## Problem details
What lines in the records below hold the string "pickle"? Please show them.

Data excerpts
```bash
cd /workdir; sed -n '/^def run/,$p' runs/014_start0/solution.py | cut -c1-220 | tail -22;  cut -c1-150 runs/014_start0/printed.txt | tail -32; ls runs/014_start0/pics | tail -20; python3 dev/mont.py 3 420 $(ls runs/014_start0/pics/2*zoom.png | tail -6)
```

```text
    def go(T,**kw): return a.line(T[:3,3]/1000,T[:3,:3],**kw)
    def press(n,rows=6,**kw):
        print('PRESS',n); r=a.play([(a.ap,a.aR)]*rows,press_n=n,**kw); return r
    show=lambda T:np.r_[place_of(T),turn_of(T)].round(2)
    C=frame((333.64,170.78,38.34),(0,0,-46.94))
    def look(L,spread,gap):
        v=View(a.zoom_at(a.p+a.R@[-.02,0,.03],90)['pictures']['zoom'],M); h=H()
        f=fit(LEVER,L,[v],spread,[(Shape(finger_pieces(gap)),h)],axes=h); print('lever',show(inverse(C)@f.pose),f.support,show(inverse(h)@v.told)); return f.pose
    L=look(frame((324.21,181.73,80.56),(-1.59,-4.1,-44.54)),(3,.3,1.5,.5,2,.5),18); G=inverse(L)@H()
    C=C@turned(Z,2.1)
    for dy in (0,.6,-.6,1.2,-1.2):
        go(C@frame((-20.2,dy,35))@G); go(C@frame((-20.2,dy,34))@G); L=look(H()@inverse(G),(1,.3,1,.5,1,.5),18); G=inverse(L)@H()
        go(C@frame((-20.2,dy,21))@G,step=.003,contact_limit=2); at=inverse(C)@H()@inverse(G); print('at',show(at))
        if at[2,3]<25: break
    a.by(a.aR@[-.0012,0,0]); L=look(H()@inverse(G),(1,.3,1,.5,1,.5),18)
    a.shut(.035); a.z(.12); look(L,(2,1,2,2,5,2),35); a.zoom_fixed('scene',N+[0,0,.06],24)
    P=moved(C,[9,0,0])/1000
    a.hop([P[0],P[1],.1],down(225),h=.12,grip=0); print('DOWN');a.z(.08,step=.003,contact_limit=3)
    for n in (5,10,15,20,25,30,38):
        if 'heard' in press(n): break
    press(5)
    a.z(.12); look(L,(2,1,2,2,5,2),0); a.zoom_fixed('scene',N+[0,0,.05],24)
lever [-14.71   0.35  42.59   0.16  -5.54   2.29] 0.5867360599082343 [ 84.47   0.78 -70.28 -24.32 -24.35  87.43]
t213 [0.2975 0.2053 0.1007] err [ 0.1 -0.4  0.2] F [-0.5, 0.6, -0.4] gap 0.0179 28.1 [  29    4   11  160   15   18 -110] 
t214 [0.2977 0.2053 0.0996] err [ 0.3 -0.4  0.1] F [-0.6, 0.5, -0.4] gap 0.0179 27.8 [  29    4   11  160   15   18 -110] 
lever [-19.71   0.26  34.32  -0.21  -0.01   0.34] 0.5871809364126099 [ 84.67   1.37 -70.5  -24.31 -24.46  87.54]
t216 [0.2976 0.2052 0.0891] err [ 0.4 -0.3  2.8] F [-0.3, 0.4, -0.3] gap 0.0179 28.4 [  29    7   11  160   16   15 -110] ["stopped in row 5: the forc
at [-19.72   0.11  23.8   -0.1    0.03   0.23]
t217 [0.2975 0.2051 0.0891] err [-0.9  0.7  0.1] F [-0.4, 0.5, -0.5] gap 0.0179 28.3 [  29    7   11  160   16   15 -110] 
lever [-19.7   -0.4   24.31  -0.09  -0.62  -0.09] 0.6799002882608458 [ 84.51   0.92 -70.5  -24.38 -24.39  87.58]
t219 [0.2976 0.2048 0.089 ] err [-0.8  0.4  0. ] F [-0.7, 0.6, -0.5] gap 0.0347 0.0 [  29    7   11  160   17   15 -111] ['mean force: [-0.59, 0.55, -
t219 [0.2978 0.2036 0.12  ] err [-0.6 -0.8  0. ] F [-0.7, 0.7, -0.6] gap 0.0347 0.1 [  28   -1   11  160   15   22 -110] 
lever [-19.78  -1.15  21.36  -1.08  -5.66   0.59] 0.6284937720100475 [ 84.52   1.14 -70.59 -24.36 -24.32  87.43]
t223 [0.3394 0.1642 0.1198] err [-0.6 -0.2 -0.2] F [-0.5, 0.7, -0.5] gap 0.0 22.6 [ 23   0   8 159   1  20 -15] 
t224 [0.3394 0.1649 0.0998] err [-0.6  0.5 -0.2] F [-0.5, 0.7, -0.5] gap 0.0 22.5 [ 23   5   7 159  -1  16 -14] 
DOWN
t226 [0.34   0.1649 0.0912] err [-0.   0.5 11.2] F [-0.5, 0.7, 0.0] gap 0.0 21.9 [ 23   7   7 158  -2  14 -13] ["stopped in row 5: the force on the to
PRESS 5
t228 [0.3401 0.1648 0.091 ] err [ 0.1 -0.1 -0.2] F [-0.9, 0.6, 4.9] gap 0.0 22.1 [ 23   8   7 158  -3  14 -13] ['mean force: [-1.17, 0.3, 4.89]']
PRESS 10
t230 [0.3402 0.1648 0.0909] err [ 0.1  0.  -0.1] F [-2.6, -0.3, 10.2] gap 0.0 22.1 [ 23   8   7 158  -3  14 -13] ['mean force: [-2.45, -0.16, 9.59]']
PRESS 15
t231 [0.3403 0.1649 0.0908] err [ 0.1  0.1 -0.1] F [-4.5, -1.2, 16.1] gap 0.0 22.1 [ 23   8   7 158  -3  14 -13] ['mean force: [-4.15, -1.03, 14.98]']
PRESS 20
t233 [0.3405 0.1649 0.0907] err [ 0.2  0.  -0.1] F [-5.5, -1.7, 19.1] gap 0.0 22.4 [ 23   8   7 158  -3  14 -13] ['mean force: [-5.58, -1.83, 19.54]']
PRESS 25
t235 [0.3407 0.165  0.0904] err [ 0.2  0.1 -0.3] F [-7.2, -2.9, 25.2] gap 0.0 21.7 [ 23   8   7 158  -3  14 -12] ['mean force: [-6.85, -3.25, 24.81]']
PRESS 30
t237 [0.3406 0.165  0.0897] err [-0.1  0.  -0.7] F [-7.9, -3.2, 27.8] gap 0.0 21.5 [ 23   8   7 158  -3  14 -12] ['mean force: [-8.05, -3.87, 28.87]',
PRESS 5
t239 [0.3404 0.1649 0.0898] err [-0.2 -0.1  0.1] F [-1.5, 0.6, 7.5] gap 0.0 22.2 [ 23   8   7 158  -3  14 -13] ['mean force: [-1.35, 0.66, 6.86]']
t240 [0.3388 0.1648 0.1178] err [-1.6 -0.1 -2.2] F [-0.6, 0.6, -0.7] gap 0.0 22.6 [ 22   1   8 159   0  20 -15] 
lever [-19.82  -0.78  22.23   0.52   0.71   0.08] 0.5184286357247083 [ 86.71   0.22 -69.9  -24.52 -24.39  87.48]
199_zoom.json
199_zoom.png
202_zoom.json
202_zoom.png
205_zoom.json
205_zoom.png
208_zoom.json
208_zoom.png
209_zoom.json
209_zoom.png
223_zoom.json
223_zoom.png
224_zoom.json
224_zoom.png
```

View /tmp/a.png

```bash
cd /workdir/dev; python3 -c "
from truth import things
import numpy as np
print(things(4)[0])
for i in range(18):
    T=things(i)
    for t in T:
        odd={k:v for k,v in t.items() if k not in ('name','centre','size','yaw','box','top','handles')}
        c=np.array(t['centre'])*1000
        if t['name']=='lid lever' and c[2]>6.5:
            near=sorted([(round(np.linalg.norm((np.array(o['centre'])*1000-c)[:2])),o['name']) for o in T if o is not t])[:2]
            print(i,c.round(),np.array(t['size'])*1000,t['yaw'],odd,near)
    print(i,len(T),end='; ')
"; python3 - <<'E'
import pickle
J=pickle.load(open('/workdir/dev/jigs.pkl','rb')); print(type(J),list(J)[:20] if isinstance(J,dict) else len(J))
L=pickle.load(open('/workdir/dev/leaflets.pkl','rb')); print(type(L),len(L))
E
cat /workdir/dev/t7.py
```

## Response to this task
import pickle
J=pickle.load(open('/workdir/dev/jigs.pkl','rb')); print(type(J),list(J)[:20] if isinstance(J,dict) else len(J))
L=pickle.load(open('/workdir/dev/leaflets.pkl','rb')); print(type(L),len(L))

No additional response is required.